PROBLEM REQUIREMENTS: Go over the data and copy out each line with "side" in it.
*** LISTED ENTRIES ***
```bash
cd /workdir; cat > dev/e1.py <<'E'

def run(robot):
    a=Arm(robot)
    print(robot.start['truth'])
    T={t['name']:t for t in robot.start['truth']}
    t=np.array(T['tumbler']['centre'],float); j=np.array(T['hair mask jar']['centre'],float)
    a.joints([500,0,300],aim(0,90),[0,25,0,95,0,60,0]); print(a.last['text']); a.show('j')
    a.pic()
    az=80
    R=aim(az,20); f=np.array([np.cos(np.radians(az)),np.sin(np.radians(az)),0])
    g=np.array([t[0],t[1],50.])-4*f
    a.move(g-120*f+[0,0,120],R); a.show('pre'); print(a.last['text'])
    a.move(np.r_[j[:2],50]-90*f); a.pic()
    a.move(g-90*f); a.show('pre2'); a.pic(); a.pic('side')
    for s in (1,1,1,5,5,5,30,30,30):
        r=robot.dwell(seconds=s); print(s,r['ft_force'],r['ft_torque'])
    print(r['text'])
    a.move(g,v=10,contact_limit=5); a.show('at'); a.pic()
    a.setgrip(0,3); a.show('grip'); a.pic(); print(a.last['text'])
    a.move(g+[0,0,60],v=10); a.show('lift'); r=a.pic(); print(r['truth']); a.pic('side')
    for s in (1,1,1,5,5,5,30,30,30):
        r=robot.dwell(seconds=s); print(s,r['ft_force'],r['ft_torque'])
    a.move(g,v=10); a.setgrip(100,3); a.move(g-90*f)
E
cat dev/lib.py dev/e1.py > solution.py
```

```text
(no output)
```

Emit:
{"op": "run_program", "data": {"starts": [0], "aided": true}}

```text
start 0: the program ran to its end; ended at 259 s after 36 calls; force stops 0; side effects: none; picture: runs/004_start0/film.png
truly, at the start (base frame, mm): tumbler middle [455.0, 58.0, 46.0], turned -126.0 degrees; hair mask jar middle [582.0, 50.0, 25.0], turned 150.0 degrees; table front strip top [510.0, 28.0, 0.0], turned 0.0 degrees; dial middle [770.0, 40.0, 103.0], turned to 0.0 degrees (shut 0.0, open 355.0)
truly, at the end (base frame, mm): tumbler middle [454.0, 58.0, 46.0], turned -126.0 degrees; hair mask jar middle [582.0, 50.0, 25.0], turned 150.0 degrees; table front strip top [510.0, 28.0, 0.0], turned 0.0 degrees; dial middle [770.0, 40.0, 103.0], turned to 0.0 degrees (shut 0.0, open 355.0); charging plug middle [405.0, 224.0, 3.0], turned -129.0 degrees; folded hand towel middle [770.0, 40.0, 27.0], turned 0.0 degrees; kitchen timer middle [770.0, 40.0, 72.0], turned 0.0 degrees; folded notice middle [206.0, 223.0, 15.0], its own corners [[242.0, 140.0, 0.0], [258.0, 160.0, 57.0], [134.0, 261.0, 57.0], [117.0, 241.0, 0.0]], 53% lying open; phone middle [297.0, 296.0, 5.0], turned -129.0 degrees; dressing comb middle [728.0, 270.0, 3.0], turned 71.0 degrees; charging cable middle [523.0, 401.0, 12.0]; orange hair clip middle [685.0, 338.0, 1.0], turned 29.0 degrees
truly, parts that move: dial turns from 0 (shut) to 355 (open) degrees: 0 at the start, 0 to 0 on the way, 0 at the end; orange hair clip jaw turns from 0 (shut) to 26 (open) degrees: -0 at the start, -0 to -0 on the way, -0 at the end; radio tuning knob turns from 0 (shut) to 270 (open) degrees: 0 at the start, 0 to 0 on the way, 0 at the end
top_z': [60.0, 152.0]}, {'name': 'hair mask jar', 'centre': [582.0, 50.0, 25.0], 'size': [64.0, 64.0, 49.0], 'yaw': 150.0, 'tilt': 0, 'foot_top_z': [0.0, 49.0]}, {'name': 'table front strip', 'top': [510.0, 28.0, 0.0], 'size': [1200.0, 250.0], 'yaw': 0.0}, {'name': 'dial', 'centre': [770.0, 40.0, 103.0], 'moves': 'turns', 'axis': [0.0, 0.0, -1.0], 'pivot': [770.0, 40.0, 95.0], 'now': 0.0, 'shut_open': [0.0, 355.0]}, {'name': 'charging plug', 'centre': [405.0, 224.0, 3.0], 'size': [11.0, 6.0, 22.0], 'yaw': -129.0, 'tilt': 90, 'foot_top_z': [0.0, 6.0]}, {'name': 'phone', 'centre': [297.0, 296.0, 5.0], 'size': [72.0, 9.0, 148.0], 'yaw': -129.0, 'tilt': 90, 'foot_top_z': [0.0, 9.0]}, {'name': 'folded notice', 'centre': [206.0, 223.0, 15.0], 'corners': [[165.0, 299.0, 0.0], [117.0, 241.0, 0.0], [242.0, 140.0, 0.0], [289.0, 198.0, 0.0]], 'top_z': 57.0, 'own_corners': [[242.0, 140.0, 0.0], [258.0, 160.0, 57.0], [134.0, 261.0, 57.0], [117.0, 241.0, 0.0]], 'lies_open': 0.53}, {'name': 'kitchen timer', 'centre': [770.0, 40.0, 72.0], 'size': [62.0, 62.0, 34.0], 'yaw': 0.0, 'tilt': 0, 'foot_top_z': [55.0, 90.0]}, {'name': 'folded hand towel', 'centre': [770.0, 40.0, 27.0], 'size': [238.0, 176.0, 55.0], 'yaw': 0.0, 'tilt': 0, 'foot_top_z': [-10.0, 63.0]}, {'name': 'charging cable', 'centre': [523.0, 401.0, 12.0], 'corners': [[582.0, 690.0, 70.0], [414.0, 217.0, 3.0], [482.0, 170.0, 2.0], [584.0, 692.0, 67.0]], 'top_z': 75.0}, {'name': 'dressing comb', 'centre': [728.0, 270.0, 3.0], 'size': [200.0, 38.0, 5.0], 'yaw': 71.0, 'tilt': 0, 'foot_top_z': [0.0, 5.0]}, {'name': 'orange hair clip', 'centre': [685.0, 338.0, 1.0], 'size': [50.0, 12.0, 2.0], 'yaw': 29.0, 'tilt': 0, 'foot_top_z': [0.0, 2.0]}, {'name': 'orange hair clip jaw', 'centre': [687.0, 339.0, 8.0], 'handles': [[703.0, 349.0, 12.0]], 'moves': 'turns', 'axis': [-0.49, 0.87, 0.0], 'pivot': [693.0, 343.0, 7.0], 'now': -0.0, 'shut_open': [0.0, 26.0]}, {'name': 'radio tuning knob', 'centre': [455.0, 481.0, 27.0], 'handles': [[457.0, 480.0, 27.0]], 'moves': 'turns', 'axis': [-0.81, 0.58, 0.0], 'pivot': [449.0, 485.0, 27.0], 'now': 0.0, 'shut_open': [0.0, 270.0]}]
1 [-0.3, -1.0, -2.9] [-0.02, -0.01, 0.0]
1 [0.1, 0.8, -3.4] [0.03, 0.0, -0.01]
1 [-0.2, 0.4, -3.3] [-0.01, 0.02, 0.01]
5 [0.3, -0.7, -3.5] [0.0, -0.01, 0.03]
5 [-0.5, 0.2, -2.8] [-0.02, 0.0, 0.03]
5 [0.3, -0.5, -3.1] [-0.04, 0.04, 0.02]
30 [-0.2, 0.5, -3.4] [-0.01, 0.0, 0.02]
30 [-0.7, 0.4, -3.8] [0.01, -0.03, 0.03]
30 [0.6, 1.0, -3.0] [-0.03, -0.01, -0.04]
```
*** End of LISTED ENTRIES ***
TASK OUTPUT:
    a.move(g-90*f); a.show('pre2'); a.pic(); a.pic('side')
    a.move(g+[0,0,60],v=10); a.show('lift'); r=a.pic(); print(r['truth']); a.pic('side')
start 0: the program ran to its end; ended at 259 s after 36 calls; force stops 0; side effects: none; picture: runs/004_start0/film.png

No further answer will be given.